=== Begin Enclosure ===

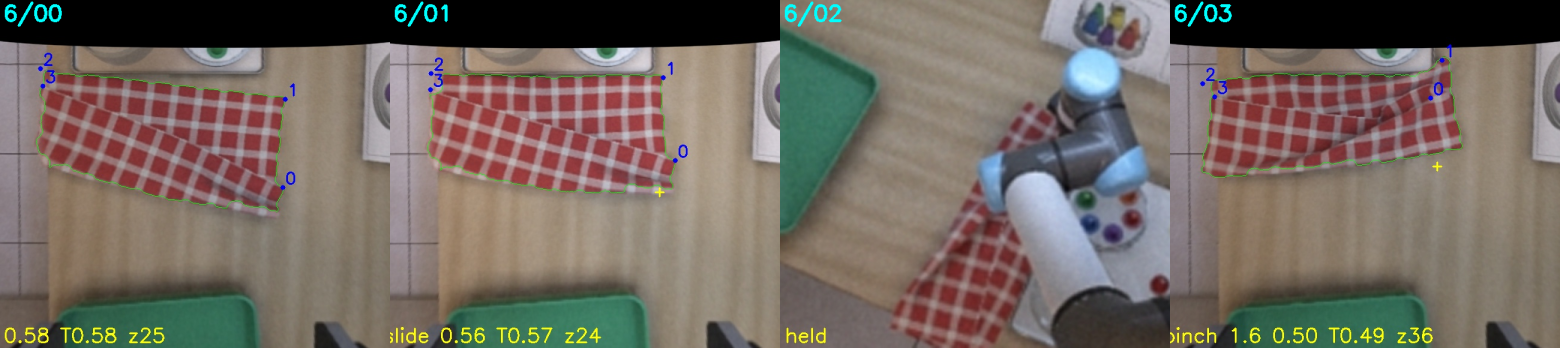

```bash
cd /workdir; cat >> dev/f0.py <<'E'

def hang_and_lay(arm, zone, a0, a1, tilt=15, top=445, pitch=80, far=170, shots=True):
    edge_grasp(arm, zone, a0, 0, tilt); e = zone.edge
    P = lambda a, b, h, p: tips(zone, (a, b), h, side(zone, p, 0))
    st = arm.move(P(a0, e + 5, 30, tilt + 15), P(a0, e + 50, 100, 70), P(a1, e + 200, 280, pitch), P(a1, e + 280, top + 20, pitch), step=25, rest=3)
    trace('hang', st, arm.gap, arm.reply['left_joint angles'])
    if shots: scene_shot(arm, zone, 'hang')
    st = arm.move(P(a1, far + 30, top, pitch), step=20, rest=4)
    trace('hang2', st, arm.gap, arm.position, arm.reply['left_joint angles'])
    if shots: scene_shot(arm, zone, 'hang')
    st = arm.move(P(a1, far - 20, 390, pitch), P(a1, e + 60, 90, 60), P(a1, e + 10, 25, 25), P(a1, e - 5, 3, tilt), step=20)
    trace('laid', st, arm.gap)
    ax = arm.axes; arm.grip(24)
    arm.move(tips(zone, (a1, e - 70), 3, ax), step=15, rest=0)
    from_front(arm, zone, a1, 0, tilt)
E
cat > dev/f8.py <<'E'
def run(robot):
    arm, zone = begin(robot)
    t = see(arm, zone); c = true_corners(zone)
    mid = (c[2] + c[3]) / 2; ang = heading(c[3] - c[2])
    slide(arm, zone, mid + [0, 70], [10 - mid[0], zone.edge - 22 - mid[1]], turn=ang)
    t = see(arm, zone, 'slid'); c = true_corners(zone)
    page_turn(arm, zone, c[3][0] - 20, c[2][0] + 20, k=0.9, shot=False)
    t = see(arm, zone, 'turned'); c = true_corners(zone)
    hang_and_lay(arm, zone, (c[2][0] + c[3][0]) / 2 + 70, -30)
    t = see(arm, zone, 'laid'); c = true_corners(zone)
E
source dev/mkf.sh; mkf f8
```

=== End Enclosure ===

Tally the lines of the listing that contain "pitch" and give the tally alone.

4